2.5. Vascular Reactivity Studies
Experiments were conducted on isolated main left and right pulmonary arteries. Main pulmonary artery branches were rapidly removed, gently cleaned of fat and connective tissues taking care not to damage the endothelium and cut into rings of about 3 mm then carefully suspended by two stainless-steel clips passed through the vessel lumen in a 20 mL organ bath containing Krebs solution (in mM: NaCl 136.9, KCl 5.4, CaCl2 1.5, MgCl2 1.0 and glucose 5.5.) at 37°C, and was continuously aerated with 95% O2 and 5% CO2 to obtain a pH of 7.4. Isometric tension was continuously measured with an isometric force transducer (FDT-05 Force Displacement Transducer, BioPac), connected to a computer-based data acquisition system (MP30 Transducer Data Acquisition System, BioPac).

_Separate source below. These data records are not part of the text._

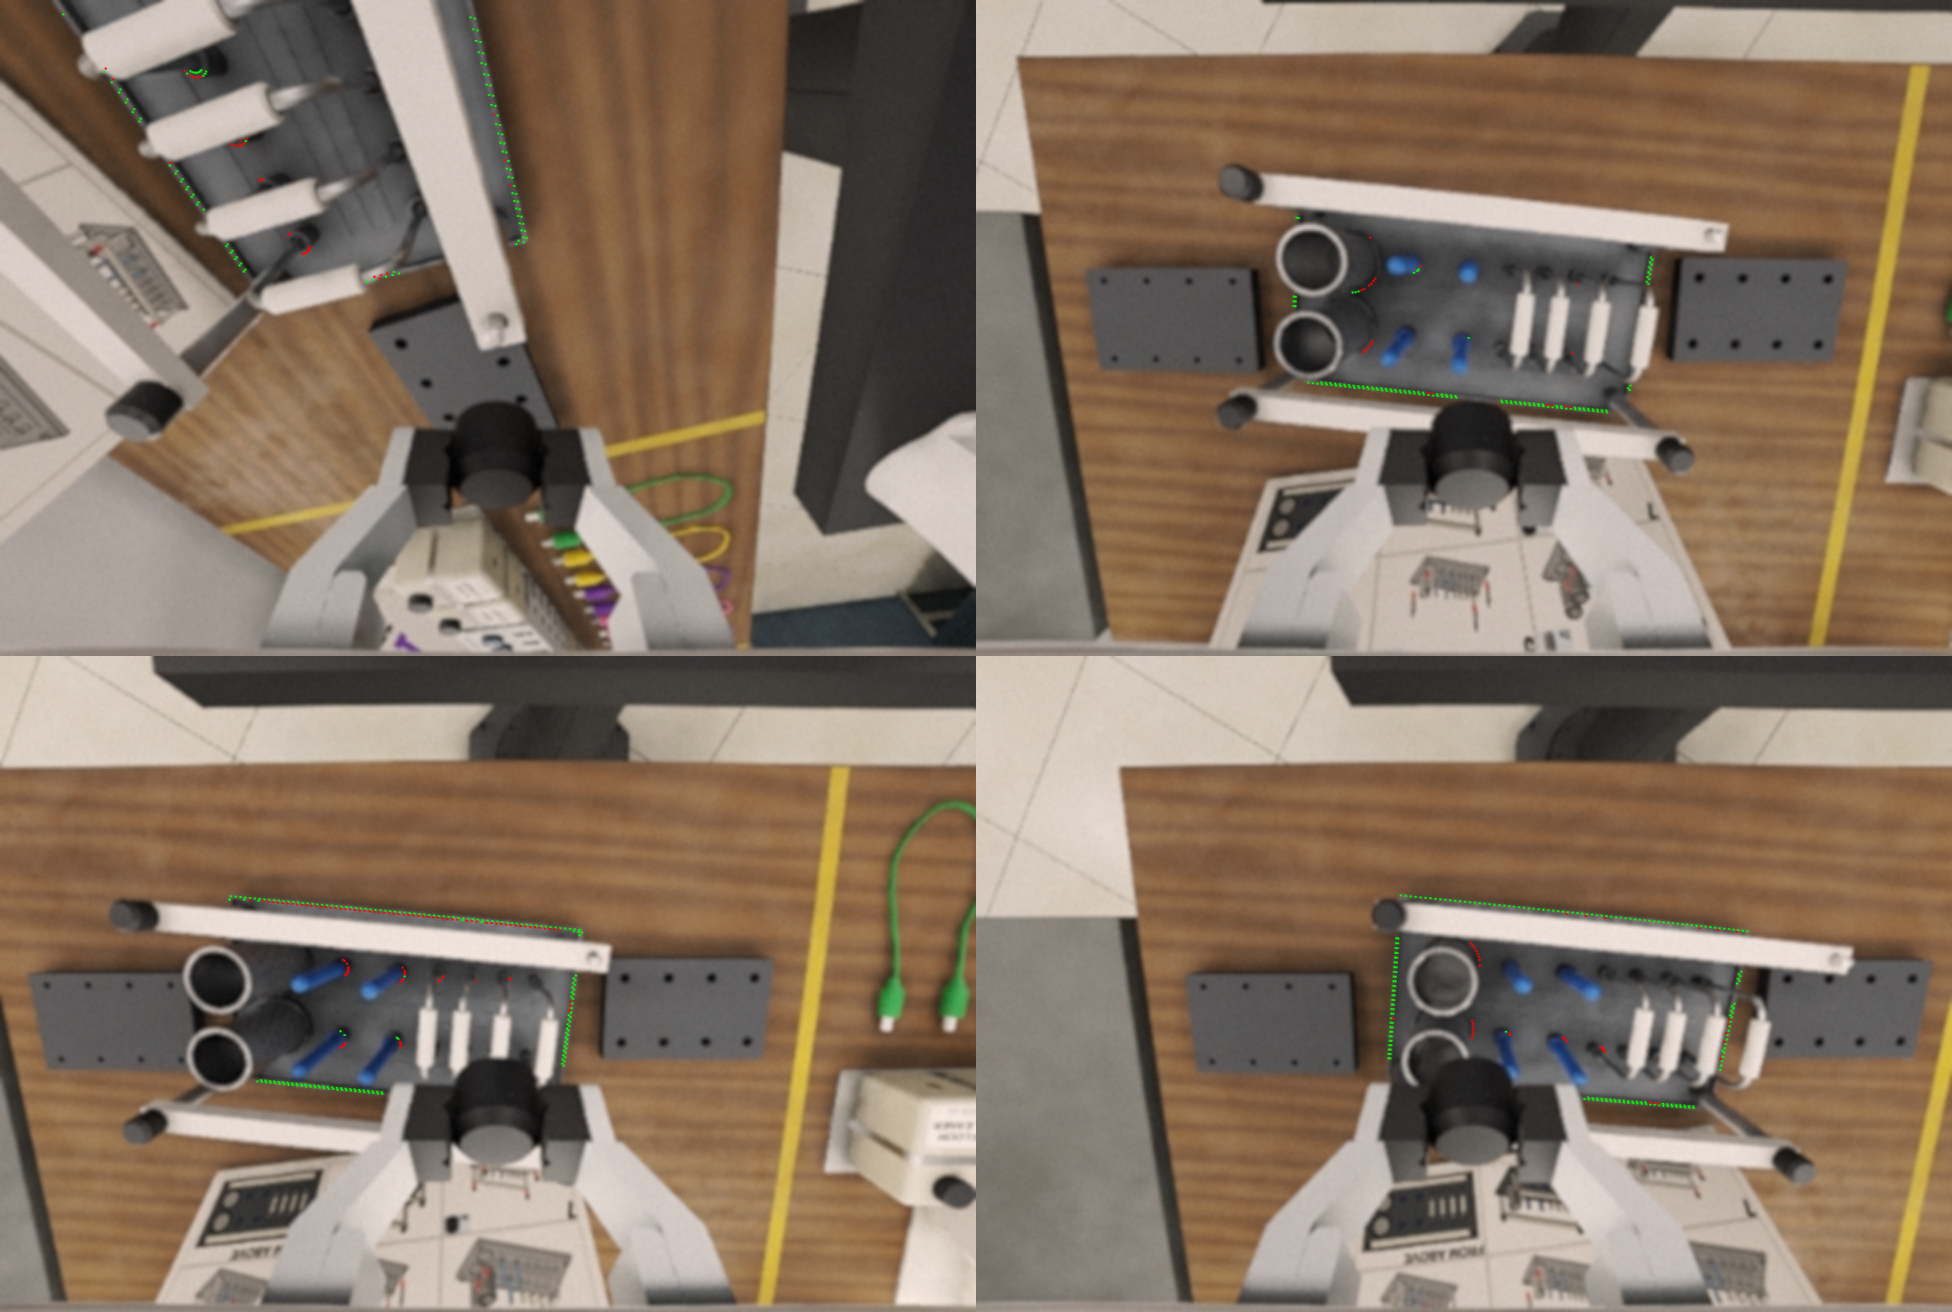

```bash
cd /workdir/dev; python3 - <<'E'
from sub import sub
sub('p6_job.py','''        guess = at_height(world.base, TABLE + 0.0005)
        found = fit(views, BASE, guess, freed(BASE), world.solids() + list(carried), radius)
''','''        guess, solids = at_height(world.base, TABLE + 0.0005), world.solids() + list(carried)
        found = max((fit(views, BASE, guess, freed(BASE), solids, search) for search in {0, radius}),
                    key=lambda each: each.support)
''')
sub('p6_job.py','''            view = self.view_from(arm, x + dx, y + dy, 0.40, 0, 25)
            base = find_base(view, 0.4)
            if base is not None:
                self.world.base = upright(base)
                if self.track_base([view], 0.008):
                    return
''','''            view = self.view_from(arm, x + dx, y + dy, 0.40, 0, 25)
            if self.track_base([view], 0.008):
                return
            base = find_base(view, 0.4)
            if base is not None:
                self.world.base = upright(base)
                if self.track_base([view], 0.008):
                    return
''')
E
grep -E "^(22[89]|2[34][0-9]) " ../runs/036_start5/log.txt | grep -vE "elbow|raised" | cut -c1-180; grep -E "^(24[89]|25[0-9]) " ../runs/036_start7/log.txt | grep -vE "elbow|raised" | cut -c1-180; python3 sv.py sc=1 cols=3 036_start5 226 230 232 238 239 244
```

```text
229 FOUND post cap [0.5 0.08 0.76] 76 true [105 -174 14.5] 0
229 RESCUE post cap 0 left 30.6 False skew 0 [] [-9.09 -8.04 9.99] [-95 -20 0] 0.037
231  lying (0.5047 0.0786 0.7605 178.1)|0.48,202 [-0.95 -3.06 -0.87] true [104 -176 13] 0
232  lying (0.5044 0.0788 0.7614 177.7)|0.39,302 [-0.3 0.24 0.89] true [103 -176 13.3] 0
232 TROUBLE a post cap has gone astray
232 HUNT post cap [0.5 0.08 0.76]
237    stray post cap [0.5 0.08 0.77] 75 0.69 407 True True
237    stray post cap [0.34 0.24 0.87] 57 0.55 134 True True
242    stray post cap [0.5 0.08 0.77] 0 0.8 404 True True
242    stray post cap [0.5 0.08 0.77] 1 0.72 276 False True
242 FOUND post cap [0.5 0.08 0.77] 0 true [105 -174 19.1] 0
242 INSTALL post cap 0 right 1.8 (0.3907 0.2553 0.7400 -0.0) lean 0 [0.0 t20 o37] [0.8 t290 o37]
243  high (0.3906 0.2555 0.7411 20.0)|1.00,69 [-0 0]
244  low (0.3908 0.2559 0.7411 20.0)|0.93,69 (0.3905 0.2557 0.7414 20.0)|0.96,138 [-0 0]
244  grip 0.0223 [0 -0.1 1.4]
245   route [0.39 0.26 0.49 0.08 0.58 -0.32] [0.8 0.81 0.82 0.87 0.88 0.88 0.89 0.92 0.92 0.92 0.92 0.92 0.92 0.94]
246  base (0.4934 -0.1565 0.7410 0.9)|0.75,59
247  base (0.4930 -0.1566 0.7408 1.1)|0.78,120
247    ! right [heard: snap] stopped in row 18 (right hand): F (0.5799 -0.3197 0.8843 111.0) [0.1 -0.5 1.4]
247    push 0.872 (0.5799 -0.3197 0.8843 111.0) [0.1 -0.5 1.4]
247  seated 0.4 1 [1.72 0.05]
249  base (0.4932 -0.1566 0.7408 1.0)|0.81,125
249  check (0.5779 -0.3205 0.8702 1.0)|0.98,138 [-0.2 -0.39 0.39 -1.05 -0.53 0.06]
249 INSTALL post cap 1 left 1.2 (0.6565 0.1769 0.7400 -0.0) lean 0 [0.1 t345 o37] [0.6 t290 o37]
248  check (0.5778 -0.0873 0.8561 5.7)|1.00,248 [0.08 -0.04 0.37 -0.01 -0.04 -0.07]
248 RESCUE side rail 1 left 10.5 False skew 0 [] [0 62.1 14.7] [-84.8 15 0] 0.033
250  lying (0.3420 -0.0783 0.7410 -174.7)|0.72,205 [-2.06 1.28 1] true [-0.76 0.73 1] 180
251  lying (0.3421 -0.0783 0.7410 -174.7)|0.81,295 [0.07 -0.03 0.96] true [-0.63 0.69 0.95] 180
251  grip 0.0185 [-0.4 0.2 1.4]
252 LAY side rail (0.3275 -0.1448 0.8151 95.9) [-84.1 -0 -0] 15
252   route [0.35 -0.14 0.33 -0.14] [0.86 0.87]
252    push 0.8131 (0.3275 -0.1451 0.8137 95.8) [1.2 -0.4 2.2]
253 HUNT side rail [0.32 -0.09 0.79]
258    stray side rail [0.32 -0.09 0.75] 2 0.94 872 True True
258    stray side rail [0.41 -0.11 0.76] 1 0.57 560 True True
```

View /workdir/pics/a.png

The tissue was equilibrated for 60 min under a resting tension of 1 g. During this time, Krebs solution was replaced every 15 minutes with fresh solution. After the 1 hour equilibration period, pulmonary rings were challenged with 80 mM KCl (the same composition as Krebs' solution with NaCl replaced by equimolar KCl) to check tissue viability. Next, the endothelial integrity of the preparations was determined by verifying the responsiveness to ACh (10−6 M) in vessels precontracted with Phe (10−6 M). Rings were then washed several times to restore tension to the baseline level.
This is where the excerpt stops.